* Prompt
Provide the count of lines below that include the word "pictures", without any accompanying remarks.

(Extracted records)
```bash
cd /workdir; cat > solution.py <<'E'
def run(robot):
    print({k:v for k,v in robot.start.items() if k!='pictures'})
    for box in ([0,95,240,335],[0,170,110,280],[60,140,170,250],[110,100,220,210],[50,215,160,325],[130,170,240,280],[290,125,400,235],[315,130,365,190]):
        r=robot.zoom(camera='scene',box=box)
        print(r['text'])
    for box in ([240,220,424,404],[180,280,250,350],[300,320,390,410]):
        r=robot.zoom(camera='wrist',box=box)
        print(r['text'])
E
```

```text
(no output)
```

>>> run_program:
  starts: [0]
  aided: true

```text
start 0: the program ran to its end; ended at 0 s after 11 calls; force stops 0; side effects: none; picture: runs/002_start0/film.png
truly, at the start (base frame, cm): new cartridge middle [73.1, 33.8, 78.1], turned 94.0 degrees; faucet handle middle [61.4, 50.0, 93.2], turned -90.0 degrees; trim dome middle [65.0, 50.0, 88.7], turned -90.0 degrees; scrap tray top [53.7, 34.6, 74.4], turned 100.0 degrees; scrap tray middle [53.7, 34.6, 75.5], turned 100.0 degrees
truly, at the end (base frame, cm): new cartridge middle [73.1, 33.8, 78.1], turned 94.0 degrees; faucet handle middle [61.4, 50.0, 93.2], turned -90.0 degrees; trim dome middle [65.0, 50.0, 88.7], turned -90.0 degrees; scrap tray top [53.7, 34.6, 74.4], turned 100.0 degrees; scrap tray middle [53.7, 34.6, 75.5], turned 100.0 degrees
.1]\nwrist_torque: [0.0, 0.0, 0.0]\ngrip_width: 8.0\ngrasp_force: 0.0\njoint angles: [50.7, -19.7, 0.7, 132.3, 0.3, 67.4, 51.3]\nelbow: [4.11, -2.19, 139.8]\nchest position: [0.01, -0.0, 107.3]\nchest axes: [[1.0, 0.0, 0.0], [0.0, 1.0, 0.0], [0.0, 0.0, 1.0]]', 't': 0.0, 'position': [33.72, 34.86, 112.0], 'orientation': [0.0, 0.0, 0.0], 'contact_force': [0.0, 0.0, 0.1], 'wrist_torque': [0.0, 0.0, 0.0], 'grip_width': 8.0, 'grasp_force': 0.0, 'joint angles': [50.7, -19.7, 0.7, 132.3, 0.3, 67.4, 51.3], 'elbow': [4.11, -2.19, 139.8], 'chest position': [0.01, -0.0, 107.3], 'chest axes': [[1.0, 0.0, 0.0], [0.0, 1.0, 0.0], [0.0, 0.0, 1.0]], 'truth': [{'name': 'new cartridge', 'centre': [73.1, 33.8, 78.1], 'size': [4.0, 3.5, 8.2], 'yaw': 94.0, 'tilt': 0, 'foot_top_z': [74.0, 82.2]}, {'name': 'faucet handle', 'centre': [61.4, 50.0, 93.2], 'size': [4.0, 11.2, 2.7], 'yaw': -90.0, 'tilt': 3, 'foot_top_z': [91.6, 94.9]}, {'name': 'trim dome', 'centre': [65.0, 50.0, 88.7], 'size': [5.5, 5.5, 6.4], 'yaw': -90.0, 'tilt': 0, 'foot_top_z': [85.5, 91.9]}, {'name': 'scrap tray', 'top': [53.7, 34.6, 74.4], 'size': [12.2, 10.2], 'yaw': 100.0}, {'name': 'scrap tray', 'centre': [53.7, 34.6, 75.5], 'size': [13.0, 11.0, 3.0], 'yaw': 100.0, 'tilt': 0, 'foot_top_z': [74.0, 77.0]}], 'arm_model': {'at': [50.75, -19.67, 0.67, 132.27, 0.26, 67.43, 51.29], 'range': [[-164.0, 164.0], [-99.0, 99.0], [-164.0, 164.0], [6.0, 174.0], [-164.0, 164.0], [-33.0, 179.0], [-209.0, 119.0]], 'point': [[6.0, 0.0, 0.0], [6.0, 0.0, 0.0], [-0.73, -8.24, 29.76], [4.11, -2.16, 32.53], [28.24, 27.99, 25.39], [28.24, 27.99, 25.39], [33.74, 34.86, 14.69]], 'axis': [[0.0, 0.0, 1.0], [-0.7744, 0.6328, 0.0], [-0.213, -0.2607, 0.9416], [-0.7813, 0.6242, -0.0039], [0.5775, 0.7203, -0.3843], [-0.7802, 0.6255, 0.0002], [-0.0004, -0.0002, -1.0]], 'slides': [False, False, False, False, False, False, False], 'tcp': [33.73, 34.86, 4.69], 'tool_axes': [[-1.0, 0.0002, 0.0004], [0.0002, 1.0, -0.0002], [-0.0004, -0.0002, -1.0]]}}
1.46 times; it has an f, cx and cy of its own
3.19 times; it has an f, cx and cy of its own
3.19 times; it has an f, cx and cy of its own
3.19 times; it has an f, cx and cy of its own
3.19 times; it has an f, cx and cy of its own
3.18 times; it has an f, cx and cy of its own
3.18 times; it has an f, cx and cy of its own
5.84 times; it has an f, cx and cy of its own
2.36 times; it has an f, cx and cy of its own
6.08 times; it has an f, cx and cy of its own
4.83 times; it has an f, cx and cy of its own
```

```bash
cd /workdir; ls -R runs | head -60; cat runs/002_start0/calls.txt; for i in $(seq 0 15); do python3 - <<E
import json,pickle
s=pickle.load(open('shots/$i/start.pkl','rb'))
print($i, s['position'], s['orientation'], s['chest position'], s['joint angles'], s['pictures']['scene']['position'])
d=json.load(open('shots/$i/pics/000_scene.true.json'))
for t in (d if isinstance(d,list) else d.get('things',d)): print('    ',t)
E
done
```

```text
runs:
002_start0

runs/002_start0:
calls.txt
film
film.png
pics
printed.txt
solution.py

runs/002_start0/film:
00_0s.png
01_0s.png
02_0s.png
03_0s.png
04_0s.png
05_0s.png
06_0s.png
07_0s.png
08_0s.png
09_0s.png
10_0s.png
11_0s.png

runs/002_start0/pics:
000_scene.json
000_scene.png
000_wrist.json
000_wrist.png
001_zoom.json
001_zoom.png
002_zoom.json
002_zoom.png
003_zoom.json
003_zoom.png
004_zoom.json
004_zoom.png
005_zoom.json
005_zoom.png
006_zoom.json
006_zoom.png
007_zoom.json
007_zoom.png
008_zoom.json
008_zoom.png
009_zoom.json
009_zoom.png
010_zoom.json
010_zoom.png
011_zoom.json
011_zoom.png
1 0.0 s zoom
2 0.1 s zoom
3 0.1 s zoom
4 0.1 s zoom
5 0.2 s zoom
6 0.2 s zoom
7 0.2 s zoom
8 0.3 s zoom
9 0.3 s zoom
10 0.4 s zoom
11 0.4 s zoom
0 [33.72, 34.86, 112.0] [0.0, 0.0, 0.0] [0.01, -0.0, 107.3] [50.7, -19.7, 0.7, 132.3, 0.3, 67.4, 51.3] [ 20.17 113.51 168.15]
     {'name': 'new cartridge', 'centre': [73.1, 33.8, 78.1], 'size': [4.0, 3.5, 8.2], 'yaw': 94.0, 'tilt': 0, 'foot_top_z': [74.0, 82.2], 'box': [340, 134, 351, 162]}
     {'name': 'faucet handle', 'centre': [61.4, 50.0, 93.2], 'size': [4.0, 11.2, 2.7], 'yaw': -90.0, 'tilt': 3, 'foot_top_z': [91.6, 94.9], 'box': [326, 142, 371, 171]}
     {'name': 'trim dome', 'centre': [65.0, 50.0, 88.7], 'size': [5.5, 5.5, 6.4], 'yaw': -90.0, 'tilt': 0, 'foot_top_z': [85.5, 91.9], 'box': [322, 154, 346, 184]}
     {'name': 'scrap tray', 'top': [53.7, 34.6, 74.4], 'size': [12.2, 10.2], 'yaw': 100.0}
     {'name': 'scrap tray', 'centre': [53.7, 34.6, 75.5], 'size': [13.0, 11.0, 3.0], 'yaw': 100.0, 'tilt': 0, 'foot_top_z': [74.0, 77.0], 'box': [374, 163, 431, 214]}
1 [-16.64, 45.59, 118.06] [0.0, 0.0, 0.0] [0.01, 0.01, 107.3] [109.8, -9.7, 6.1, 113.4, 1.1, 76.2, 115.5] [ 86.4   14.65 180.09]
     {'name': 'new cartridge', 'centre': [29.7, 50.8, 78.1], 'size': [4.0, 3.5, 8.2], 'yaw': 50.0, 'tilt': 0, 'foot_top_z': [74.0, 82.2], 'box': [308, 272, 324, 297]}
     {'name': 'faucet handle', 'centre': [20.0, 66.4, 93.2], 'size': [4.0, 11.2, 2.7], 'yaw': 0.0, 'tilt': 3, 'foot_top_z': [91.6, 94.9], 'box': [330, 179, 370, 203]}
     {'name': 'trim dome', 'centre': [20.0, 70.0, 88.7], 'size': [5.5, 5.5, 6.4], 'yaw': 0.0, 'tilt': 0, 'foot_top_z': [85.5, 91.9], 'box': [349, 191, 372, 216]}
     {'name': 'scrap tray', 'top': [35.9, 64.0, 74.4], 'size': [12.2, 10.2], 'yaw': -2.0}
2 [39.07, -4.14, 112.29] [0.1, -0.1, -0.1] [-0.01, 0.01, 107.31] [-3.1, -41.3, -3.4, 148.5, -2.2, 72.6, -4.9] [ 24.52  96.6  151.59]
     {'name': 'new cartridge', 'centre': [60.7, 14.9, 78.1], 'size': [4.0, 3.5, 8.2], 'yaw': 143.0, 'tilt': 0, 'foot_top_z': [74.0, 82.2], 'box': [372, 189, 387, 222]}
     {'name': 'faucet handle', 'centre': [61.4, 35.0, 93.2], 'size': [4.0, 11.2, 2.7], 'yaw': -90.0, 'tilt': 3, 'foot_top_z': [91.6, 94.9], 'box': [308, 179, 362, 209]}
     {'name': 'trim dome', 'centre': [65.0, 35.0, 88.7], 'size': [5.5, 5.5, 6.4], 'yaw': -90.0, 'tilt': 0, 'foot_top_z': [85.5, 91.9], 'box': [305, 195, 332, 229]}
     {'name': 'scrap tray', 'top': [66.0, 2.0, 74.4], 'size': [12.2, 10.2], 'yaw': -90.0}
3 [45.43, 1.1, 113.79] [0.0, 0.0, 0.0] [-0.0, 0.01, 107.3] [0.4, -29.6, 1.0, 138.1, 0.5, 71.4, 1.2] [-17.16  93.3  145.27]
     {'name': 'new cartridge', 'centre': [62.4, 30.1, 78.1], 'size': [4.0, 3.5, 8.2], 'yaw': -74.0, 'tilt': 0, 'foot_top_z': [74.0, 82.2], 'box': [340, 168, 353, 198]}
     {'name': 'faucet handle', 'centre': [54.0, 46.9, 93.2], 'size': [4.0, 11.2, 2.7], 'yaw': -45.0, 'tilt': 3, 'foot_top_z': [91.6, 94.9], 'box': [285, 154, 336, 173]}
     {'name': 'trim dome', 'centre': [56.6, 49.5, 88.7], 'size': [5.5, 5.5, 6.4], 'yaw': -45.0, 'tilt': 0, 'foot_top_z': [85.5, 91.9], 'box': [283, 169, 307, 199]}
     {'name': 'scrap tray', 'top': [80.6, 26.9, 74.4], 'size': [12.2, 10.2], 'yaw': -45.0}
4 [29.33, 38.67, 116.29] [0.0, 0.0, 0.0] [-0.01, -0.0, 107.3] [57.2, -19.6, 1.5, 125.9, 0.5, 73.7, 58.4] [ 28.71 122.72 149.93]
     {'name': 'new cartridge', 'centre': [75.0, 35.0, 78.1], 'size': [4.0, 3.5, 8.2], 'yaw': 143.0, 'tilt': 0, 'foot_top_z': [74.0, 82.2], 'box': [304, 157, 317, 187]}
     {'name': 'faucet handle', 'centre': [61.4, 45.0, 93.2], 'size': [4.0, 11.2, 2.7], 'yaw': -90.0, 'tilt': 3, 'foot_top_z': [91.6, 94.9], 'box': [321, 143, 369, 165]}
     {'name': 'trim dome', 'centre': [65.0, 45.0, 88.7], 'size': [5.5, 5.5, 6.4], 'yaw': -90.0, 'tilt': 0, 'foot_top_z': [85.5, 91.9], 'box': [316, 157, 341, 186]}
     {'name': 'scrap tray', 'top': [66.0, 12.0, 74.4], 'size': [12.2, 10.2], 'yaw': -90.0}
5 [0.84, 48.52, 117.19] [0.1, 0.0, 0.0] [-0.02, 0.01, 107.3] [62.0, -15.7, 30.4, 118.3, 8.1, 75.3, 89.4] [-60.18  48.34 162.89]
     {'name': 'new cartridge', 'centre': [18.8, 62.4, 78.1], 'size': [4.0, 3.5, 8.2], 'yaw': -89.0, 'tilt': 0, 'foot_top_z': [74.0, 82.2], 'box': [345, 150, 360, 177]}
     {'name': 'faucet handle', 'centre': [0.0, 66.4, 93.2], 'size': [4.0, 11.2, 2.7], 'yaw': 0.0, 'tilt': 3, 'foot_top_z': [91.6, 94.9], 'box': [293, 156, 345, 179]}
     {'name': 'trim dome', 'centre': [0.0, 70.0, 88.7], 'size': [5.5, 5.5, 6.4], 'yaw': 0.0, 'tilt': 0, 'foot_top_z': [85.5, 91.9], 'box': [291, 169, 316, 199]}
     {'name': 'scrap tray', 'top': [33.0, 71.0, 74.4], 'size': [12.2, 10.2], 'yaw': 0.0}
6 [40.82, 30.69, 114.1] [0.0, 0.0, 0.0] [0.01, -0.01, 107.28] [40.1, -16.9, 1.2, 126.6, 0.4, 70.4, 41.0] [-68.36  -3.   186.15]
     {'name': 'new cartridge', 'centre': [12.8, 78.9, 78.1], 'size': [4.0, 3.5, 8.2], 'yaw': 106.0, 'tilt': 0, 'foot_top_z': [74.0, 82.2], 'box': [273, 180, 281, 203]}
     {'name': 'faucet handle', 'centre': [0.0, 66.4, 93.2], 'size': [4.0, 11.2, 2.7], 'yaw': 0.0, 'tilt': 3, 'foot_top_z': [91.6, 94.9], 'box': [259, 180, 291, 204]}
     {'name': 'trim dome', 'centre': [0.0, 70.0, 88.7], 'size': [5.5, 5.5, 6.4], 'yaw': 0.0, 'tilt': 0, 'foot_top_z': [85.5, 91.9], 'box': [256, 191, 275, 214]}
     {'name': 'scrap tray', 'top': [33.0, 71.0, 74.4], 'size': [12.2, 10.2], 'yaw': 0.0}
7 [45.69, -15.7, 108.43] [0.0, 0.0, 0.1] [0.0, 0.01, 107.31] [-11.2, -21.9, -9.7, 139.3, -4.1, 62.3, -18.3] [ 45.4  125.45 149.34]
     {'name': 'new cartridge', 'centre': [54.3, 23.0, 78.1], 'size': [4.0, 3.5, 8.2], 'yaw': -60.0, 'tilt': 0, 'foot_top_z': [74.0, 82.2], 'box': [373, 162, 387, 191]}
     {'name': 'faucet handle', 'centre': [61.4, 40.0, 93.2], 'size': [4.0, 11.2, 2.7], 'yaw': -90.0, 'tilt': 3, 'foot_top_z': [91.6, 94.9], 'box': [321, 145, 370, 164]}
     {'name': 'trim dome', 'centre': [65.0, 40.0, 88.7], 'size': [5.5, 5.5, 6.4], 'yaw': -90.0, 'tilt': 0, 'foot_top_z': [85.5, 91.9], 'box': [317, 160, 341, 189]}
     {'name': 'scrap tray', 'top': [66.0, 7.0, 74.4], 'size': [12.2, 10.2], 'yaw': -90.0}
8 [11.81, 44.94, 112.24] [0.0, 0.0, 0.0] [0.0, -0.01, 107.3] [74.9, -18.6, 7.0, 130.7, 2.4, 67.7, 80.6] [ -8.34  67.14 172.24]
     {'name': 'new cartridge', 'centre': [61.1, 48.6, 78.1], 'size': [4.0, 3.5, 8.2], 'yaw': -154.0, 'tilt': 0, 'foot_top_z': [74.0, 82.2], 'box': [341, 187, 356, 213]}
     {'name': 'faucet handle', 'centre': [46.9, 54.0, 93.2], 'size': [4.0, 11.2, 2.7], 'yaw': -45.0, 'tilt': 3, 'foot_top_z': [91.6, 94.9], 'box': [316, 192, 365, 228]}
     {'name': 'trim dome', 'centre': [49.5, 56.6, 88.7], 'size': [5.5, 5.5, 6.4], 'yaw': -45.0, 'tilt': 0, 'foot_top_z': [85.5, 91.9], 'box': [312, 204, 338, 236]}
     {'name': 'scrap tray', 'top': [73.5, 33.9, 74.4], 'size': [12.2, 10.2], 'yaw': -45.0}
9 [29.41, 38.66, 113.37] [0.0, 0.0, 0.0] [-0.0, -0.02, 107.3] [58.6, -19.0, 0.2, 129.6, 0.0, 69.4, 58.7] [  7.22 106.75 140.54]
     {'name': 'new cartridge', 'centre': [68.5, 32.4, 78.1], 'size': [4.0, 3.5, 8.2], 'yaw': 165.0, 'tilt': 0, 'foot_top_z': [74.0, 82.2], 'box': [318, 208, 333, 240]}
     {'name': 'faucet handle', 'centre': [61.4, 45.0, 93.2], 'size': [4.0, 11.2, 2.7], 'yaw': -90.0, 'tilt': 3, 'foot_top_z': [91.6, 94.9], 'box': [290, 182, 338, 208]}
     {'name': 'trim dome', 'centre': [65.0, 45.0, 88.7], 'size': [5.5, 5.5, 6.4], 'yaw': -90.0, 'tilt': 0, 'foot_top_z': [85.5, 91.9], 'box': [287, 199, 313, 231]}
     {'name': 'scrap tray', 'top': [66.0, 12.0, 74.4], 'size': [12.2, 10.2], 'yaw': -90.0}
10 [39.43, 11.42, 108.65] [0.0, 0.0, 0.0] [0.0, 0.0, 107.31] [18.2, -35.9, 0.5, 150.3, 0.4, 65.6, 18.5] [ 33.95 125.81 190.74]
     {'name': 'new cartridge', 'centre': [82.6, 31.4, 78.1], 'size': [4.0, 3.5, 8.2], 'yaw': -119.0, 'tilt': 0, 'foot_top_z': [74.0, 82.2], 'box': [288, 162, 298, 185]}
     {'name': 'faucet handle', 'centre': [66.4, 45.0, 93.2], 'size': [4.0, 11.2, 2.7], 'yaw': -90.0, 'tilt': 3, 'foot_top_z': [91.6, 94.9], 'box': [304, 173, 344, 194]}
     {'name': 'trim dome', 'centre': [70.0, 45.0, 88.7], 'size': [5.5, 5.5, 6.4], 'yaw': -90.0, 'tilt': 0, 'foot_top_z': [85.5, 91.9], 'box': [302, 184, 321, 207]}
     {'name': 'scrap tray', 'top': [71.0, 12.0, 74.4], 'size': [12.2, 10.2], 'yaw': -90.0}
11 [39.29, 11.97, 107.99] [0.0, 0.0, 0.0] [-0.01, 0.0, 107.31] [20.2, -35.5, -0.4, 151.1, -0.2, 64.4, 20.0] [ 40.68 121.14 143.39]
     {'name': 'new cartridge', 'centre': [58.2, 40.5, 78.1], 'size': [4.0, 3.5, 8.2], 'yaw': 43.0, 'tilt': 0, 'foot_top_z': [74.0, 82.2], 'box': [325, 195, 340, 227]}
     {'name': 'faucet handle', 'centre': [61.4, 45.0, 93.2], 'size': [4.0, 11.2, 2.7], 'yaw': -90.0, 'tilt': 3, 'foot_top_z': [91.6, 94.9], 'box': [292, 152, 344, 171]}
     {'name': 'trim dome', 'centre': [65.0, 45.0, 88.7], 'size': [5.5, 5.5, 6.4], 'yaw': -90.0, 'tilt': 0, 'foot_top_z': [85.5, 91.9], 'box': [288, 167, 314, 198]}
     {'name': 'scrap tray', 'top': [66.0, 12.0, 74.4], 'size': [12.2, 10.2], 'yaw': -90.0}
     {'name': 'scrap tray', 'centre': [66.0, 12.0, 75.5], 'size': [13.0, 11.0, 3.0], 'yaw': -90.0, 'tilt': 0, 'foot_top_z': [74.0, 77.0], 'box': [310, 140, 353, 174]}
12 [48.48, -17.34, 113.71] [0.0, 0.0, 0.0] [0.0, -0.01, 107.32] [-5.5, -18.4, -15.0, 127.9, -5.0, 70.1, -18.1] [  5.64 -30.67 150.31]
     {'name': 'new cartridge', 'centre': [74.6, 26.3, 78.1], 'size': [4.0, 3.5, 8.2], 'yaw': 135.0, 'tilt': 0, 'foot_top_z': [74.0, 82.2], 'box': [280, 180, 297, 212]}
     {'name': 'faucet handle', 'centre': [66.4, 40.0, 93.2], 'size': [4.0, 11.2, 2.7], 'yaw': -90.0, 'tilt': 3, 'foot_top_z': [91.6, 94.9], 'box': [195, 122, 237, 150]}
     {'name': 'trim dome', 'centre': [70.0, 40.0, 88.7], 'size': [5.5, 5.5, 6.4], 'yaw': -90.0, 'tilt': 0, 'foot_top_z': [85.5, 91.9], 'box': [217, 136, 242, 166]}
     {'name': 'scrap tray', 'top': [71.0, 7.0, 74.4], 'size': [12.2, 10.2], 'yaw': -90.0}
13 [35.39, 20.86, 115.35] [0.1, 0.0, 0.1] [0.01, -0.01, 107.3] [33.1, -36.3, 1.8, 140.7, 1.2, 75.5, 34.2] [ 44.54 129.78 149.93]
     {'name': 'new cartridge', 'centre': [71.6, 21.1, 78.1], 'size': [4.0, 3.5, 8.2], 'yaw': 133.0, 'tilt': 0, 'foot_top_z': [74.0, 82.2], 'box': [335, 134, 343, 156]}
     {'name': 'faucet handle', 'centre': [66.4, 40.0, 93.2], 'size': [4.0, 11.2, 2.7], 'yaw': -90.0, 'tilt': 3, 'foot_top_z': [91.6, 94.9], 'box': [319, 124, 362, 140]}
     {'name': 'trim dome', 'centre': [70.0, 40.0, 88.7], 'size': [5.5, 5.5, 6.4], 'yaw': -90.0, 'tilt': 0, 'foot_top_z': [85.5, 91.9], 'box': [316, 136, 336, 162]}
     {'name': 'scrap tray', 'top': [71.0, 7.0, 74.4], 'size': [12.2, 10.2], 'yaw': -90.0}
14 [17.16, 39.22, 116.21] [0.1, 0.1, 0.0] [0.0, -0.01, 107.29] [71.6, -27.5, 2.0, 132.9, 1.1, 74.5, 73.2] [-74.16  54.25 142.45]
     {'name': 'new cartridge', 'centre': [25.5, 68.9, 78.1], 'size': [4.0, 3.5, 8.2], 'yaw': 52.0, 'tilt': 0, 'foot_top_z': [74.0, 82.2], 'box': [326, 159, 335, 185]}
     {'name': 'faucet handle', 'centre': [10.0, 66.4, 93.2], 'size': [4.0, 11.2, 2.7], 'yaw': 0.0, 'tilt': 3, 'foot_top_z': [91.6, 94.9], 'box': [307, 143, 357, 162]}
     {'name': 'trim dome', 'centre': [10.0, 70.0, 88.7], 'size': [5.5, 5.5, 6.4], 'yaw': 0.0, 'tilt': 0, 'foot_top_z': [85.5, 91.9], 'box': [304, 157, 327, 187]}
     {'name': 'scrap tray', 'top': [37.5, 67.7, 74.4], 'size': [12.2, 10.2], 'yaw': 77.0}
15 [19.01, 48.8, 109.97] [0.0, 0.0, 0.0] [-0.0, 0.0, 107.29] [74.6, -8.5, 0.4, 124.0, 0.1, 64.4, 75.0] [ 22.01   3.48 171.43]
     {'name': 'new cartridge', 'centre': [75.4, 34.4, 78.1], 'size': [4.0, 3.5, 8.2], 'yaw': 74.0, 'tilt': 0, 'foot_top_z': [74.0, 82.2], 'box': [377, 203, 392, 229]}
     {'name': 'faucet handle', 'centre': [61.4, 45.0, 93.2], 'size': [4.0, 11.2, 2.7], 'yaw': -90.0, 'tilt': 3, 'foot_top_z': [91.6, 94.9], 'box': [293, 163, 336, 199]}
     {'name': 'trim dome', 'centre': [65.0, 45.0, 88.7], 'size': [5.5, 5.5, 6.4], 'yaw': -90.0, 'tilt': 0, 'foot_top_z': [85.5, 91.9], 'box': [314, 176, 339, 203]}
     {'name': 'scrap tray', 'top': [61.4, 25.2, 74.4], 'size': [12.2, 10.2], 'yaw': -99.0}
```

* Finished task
2